Two of our grandkids are visiting (12 and 15). The 12-yo called me on the phone from upstairs at 11:30 last night: “Grandma, I hope I didn’t wake you, but I was in the middle of my shower and the water stopped running and I still have shampoo in my hair.”

The only thing I knew how to check was the breaker for the well pump and it was not tripped. I woke up my husband and he checked what he could but couldn’t find the problem - it was either the capacitor or the well pump, and he’d need to call the well guy. Meanwhile I gave my granddaughter some bottled water so she could rinse the soap from her hair. I offered to heat it on the stove but she said it was OK at room temperature (then regretted that - she said it was cold).

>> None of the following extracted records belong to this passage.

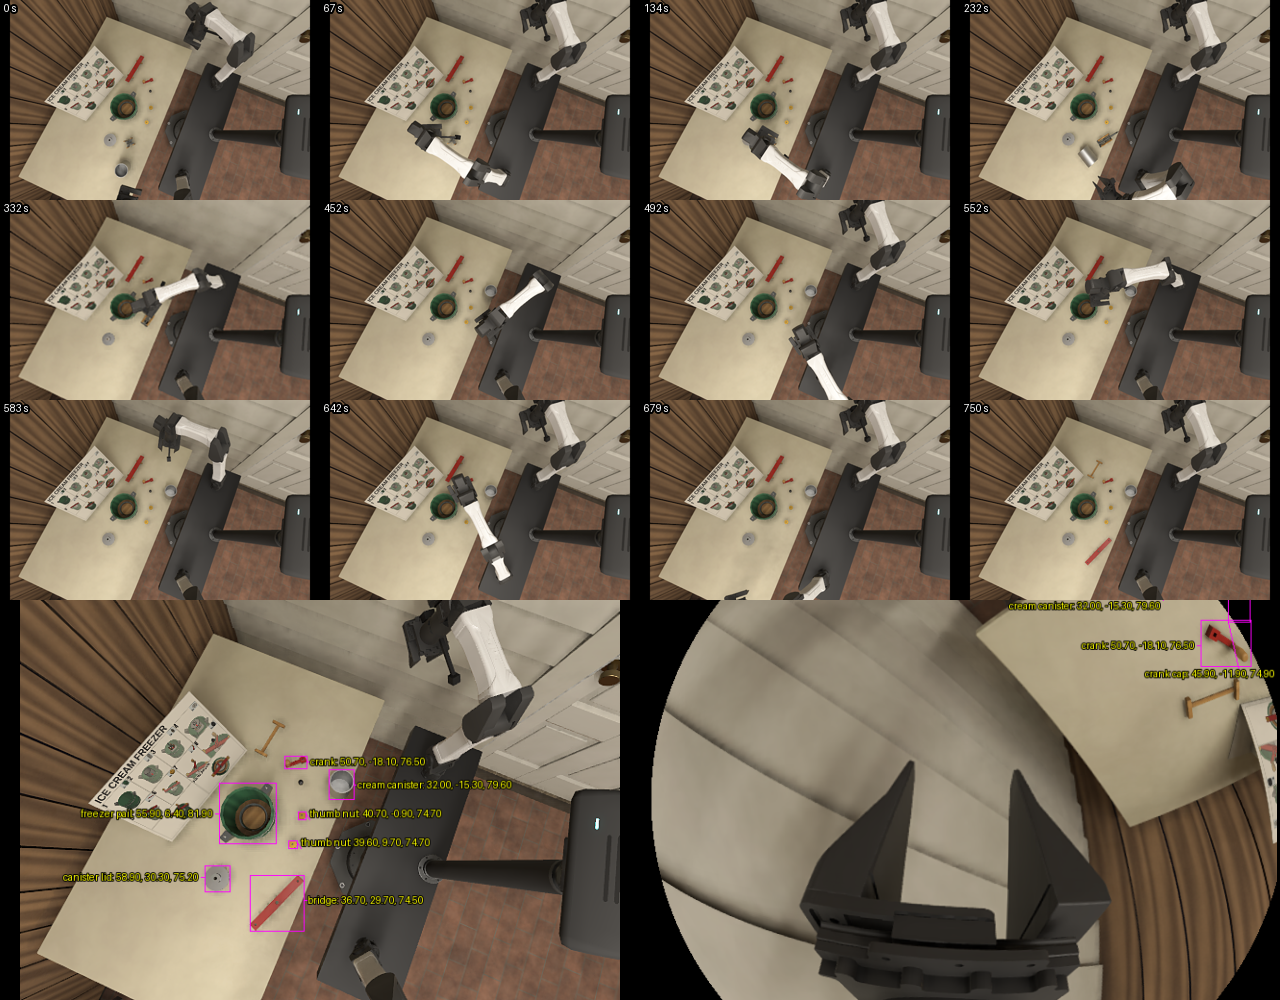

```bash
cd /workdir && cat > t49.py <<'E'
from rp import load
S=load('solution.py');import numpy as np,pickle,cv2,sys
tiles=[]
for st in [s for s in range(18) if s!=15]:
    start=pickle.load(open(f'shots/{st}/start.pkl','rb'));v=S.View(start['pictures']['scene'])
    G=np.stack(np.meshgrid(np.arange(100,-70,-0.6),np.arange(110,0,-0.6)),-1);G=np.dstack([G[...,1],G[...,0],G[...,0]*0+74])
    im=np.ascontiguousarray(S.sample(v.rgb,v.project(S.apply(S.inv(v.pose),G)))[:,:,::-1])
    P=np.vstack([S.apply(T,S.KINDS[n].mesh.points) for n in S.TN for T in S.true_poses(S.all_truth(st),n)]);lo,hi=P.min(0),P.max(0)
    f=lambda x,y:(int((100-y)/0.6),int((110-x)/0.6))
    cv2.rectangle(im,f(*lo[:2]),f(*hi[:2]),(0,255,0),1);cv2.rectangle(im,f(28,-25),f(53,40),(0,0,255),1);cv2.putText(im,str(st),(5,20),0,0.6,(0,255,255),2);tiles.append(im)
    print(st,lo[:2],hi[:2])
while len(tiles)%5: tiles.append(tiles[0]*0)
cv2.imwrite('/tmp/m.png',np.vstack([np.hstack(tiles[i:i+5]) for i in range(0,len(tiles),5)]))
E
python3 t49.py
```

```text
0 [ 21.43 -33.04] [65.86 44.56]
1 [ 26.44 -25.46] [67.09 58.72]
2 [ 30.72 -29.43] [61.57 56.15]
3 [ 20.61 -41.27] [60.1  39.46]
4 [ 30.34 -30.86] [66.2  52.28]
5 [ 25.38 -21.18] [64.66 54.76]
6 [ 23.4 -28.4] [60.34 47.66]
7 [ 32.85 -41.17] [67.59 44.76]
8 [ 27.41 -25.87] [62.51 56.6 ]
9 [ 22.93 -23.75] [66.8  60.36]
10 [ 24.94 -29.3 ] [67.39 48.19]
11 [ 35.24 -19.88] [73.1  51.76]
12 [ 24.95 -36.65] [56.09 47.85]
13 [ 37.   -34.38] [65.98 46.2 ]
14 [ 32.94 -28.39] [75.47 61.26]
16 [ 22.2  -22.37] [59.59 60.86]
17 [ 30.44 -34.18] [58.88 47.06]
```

We have sources at the cabin for both potable and non-potable water in case of emergencies, so we put that plan into action.

For non-potable we have a 300-gallon tank that we keep mainly for flushing in the event the potable tank runs low and we can’t get it filled.

For potable, the cabin has a 2,000 gallon underground cistern for normal household use (last I checked there was still about 1200 gallons).

We filled four containers with 32 total gallons of non-potable water and brought that up for flushing. We brought 4 5-gallon bottles of potable water plus the water cooler up from the cabin, so we were set at least for a few days. If we needed showers we would go to the cabin, or heat up potable water here and pour it over ourselves to wash up.

Anyhoo. Turns out it was the capacitor: a $300 fix with parts and labor; took about 20 minutes. But it was a good exercise for what to do during a power outage. The well guy told us not to run the well pump from the generator in the event of a long-term power outage (he said most generators can’t get the pump running fast enough and will eventually burn out the motor). So we’ll continue to store flushing water here and refill the toilet tanks manually if we have a power failure. We also have a 12-volt sure-flo pump that works on a battery pack we can use to pump potable water out of the cistern to keep our 5-gallon potable water bottles full (we didn’t have to use that this time because the pump at the cabin was working).

I actually love this kind of stuff - having a plan for when things go wrong and having the plan actually work. I’m not a prepper by any means, but we live in BFE and we’re prone to power failures. It’s good to know we don’t have to go rent a hotel room.

Re: Water Troubles

Posted: Mon Jun 27, 2022 11:26 pm
by Dave from down under
Our house is tank (mains electricity to pump), else siphon ;)
or creek to tank (mains electricity to pump or petrol fire pump), else buckets ;)

last option - run a set of garden hoses ~200m to the last house on town water ;)

Re: Water Troubles

Posted: Tue Jun 28, 2022 2:13 am
by Volkonski

Re: Water Troubles

Posted: Wed Jun 29, 2022 3:15 pm
by Jim
The Weather Network A glass of ocean water: Quebec company wins award for desalination technology
The company is quickly gaining international recognition for their technologies that purify ocean water solely powered by the motion of ocean waves. The desalination systems are placed on buoys that are anchored 200 metres to three kilometres from the shoreline, a distance that was chosen based on wave height and sightline away from the coast.

A ‘pumping’ action occurs when the buoys rise and fall with the waves, which compresses the seawater and squeezes it through a reverse osmosis membrane. This results in concentrated saltwater being released back into the ocean and clean drinking water being sent to the coastline through an underwater pipeline that is connected to the buoy.

The smallest desalination system consisting of five buoys can produce 50,000 litres per day and larger systems of 100 buoys can produce one million litres per day.